Wherever the child allowance debate goes from here, it’s worth taking a moment to reflect on how far it’s already moved. Twenty-five years ago, a Democratic president effectively made slashing aid to poor families a cornerstone of his domestic agenda. Today, a Republican from one of the reddest states in the country is fighting to give tens of thousands of dollars to every poor family, dispensed in monthly increments for the full length of their kids’ childhoods.

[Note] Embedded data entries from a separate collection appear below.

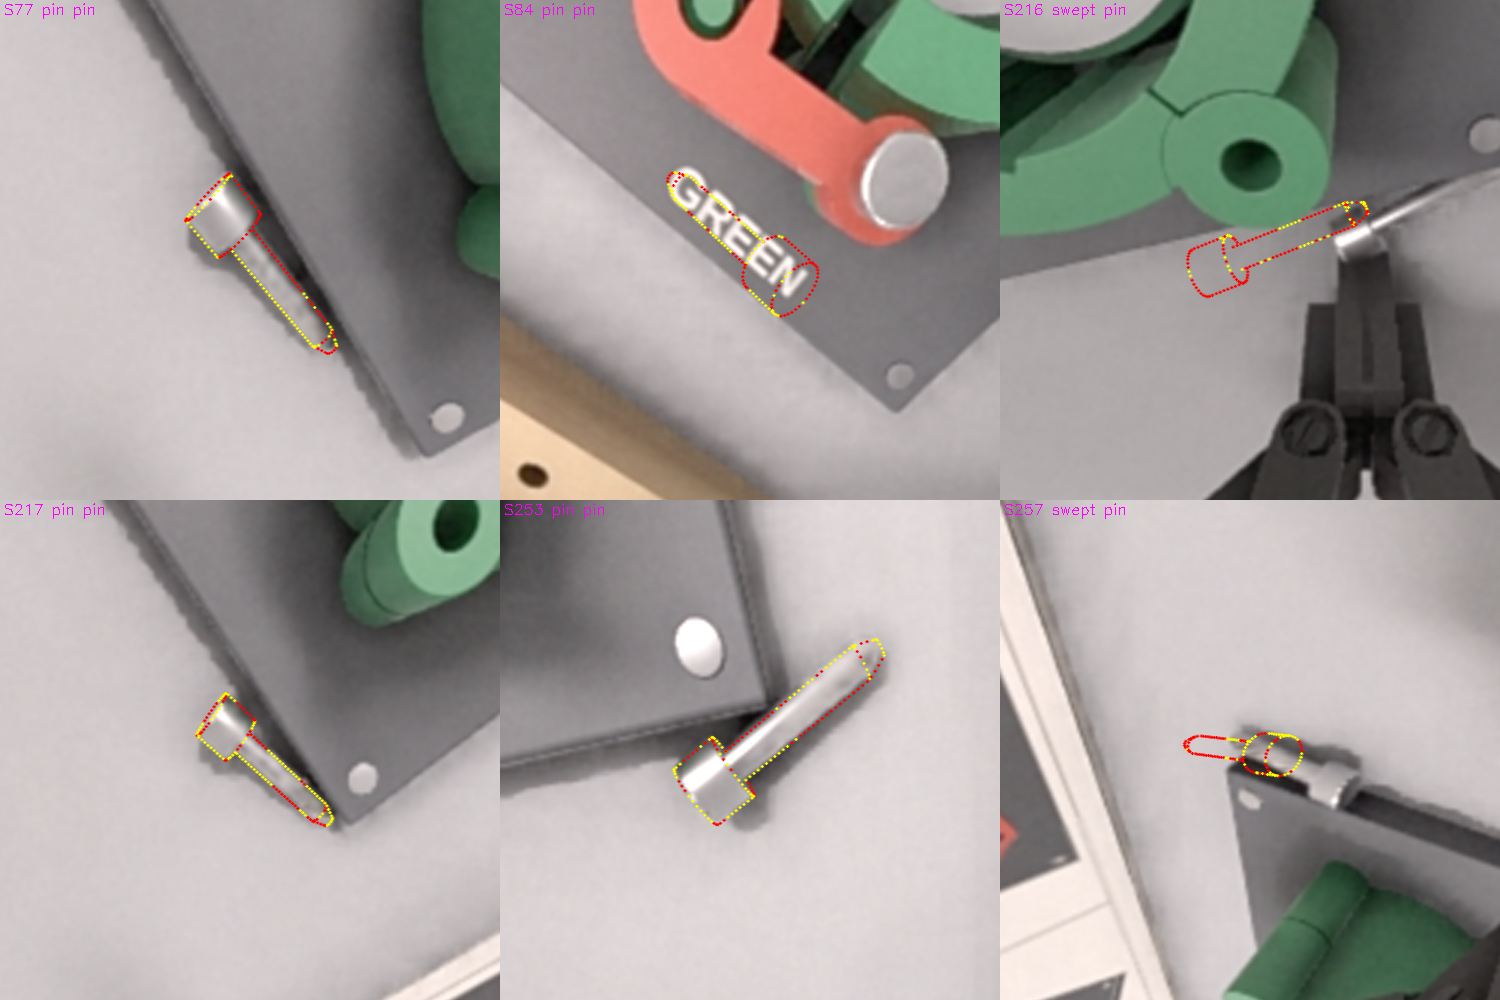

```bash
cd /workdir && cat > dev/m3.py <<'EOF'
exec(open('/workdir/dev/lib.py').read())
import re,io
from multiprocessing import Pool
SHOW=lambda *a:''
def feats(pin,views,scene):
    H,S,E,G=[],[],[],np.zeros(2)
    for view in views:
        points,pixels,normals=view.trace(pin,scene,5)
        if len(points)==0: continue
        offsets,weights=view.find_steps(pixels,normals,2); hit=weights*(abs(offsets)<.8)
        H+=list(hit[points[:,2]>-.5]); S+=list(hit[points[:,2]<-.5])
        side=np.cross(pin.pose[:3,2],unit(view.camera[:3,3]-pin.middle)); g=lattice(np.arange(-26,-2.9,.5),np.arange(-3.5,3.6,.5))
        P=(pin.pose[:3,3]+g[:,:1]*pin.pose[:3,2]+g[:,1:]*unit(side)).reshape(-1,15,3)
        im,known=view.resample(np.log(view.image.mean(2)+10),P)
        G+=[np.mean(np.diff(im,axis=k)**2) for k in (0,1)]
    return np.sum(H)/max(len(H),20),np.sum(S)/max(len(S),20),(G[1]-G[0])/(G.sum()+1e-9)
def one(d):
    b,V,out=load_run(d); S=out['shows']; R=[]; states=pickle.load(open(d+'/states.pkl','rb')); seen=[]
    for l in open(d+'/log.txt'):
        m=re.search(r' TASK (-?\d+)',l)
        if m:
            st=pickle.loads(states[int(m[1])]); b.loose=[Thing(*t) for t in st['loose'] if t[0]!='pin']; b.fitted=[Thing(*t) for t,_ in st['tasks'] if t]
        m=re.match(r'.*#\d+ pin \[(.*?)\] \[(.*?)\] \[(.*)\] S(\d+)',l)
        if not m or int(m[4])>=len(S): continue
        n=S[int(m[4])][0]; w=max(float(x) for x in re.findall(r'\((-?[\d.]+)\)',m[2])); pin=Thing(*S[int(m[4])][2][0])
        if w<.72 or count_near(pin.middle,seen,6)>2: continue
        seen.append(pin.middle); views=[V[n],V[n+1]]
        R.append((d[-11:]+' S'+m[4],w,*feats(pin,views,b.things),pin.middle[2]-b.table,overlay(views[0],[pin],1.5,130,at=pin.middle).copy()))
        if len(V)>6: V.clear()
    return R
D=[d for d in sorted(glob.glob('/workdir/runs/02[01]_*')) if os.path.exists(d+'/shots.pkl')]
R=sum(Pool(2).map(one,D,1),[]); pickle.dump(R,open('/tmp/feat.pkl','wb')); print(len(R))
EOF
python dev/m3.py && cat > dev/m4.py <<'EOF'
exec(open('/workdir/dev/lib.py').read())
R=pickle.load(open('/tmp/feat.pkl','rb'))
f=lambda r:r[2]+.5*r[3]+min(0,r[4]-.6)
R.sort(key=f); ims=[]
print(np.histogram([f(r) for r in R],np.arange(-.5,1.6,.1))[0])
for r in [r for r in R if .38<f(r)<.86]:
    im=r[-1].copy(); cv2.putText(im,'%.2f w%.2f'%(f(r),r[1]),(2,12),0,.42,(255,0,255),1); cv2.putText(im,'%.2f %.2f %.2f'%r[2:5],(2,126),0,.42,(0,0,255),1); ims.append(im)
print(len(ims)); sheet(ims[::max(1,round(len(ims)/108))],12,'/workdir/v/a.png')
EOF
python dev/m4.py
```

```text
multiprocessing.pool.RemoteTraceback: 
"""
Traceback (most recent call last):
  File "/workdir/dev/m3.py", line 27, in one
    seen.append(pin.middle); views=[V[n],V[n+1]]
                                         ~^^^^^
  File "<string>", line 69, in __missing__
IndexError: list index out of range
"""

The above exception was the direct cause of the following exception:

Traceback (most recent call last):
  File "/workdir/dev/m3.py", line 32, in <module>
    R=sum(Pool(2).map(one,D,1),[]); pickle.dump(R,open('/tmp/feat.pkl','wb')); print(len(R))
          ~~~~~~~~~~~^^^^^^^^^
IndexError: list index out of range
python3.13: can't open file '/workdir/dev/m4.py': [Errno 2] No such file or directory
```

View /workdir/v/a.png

Romney’s proposal didn’t come out of nowhere. Progressive Democrats and policy wonks have been making the case for child welfare, and drafting model legislation to deliver it, for years. The COVID crisis then created a political opening for new social transfers: The CARES Act’s $1,200 survival payments shattered the taboo against direct, unconditional cash assistance that had developed following the Reaganite backlash to the welfare state. Those “COVID stimulus checks” alerted the American people to their government’s capacity to help them — and America’s political class, to the electoral benefits of putting cash in their constituents’ hands.
With any luck, the passage of child allowance will teach our polity similar lessons in the power of solidaristic politics to ease our collective burdens. And then maybe, just maybe, no Republican presidential nominee will ever again feel compelled to advertise his contempt for those who receive “free stuff” from the government.